This time of year—with all its inherent good cheer—can be a challenging season for anyone struggling with depression. “While people’s paths to depression tend to be unique, there are some things about the holidays that tend to be triggers for anyone suffering with it,” says Dr. Joseph Flynn, medical director for Psychiatry and Behavioral Health at Greenwich Hospital.
“It can also be a terribly hard time if you are depressed and dealing with illness, don’t have family or have recently lost someone you cared about,” says Maud Purcell, a Fairfield-based marriage and family therapist and founder of Life Solutions Centers in Darien.
Shopping, planning and holiday festivities can also feel pressure-filled to someone who is depressed, says Dr. Flynn. Mix in alcohol (a known depressant), and you have a cocktail for a worsening condition for anyone with a clinical diagnosis, he adds.
The good news is there are ways that sufferers can cope using medication and lifestyle modification. We asked the experts—who recommend combining both approaches—to clue us in on the latest, and in some cases, controversial treatments.

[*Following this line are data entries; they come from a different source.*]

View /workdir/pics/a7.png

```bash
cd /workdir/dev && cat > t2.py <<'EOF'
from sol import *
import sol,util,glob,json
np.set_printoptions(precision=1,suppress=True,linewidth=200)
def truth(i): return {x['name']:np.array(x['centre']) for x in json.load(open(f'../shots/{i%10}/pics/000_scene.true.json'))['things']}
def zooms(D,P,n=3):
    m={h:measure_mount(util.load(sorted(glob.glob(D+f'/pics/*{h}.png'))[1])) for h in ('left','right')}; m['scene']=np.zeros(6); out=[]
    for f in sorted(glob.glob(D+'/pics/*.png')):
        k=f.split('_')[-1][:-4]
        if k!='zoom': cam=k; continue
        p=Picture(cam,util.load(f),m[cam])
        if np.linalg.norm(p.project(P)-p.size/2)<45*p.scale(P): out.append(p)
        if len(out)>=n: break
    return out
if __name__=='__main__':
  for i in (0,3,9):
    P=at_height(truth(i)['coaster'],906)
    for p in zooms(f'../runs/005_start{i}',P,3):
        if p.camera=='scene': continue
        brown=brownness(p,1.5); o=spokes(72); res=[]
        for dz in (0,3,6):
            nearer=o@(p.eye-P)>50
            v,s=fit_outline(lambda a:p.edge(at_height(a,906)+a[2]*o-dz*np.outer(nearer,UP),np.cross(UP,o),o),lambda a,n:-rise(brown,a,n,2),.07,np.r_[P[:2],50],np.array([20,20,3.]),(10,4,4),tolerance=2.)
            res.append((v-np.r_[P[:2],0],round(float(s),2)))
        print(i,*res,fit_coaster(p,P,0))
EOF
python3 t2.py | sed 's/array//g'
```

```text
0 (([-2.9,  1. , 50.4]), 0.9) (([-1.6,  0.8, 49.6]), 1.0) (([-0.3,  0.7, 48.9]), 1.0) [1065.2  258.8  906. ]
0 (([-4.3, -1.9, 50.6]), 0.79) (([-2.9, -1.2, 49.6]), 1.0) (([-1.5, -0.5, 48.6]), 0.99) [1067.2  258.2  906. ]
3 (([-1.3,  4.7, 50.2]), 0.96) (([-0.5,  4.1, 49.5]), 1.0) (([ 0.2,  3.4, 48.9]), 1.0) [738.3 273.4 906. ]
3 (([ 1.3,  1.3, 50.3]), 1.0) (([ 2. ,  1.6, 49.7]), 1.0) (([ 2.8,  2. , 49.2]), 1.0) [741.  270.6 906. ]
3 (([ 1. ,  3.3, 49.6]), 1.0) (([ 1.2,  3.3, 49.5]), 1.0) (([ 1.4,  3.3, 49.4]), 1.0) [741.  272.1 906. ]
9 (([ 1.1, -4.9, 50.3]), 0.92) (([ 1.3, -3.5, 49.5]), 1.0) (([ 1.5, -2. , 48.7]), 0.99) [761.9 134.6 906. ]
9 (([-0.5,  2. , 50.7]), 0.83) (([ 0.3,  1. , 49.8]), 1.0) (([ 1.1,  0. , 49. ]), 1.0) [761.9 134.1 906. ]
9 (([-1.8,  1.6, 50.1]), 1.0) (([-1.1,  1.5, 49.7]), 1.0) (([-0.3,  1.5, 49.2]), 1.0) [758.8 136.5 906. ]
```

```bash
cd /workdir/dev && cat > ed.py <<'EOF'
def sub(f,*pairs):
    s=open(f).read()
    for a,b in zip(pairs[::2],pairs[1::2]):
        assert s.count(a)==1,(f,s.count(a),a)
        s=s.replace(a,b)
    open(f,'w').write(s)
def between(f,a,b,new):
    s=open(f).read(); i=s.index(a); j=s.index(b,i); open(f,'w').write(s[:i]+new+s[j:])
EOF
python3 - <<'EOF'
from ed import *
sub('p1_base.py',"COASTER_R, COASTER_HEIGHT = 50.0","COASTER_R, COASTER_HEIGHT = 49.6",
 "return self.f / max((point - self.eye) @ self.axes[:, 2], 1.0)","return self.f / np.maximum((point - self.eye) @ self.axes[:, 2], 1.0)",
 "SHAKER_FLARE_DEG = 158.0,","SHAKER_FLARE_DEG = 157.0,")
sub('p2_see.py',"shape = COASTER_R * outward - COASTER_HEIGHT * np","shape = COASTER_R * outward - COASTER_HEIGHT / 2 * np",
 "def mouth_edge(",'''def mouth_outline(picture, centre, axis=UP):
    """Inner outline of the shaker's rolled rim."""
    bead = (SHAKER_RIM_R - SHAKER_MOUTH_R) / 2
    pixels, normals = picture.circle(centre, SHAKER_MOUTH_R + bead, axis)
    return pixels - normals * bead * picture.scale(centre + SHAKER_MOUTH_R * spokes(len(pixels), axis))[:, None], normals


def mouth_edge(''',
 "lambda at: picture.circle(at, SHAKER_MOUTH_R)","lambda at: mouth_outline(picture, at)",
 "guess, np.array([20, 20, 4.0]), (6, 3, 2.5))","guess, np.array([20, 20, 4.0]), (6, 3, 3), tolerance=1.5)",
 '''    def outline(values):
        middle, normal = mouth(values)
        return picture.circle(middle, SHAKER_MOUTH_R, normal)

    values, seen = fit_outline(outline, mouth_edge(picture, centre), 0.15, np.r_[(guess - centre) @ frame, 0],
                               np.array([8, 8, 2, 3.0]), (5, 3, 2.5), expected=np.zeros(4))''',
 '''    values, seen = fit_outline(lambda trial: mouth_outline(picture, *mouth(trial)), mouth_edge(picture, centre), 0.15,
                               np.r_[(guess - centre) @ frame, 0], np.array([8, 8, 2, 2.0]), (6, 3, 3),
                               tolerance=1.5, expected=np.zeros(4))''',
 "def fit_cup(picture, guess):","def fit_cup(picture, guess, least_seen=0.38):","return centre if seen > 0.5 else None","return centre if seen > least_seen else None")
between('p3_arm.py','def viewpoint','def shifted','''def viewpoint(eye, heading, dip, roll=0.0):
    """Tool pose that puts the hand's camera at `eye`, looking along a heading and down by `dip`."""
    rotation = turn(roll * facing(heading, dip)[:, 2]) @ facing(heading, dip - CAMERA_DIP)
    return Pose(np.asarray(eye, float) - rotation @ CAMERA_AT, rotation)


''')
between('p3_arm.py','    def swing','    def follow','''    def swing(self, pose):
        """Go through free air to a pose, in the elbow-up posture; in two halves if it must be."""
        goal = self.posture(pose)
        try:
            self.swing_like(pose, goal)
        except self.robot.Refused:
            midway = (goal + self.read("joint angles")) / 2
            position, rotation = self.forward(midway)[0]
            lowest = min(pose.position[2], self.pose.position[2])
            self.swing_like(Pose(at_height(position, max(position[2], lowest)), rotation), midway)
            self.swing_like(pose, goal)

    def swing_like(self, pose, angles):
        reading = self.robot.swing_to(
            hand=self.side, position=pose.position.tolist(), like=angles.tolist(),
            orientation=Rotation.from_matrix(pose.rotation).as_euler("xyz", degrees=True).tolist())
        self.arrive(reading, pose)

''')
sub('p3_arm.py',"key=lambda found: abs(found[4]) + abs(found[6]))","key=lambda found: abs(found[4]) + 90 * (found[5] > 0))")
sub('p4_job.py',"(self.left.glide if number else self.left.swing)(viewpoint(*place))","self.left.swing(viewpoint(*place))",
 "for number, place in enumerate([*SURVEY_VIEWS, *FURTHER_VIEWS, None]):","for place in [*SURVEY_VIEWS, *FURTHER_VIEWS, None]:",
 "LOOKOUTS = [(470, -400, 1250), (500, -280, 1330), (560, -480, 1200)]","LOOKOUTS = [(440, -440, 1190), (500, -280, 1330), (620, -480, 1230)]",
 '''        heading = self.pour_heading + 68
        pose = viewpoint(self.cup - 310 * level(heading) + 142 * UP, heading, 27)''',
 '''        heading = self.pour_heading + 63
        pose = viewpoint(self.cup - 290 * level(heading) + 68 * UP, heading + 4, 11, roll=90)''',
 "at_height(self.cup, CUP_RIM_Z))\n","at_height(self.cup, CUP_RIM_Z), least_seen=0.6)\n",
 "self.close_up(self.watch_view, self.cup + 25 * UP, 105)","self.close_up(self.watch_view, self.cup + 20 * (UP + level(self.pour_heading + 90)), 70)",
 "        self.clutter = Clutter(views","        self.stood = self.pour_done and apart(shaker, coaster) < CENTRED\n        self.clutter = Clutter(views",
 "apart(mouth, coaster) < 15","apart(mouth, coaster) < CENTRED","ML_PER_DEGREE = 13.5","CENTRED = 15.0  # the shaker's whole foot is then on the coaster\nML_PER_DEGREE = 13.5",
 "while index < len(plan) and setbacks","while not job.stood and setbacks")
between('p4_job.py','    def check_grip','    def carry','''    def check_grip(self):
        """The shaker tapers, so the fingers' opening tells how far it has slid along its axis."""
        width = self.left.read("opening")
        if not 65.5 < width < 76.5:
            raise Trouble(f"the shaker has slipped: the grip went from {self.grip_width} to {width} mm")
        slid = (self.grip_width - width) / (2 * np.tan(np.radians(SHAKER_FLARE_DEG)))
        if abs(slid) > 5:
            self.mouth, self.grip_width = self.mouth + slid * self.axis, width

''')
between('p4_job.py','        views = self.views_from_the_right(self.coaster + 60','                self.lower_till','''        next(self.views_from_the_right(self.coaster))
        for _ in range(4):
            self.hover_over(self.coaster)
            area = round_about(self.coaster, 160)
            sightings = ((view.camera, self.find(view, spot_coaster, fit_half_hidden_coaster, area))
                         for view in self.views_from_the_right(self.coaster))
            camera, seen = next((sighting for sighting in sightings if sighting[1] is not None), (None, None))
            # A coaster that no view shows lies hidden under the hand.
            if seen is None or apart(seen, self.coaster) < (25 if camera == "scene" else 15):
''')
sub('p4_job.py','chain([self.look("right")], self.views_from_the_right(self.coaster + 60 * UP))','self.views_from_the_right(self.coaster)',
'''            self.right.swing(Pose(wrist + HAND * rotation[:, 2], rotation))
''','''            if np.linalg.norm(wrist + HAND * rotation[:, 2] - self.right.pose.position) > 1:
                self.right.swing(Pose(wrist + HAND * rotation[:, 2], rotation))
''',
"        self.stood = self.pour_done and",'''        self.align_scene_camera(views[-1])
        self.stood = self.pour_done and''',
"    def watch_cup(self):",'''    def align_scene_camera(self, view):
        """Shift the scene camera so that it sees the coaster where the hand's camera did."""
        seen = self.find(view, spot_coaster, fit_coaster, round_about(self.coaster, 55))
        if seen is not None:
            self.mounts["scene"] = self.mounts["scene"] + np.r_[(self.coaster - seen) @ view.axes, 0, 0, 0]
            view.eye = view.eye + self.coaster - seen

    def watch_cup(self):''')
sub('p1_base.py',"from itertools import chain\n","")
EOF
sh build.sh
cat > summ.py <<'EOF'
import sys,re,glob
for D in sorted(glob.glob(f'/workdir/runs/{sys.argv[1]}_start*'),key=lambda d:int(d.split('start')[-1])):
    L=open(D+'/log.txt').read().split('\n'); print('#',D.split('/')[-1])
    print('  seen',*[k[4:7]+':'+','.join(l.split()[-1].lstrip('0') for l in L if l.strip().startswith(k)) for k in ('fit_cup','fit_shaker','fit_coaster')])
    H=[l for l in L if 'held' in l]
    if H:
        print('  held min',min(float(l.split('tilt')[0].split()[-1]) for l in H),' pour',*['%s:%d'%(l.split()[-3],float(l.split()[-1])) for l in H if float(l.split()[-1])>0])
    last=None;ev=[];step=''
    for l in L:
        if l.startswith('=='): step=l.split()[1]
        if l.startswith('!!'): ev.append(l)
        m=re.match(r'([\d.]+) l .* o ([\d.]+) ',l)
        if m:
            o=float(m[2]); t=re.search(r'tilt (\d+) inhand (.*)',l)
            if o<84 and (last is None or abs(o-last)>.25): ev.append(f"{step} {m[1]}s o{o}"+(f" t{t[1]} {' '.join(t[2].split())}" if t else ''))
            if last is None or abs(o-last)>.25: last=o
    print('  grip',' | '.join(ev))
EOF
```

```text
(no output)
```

For many people with a medical diagnosis of depression, medication is necessary. Here’s what you need to know when you fill your prescription:
PATIENCE IS KEY
Taking medication as it’s prescribed can be frustrating for some sufferers, says Purcell; many patients complain about side effects or slow results. “Even if you are on the right medication, it can take weeks for it to work,” says Dr. Flynn, who encourages a “stick-with-it approach” to patients.
A PERSONAL TOUCH
Purcell is an advocate of a relatively new but increasingly popular approach to prescribing antidepressants that involves testing a patient’s DNA through cheek-swab analysis and using the results to match that person with the best possible prescription. “There can no longer be a one-pill-fits-all approach,” says Purcell, who refers patients to psychiatrists for this testing. “There are different pathways in our brain and different ways we all metabolize medication, and this testing helps determine how you do that.”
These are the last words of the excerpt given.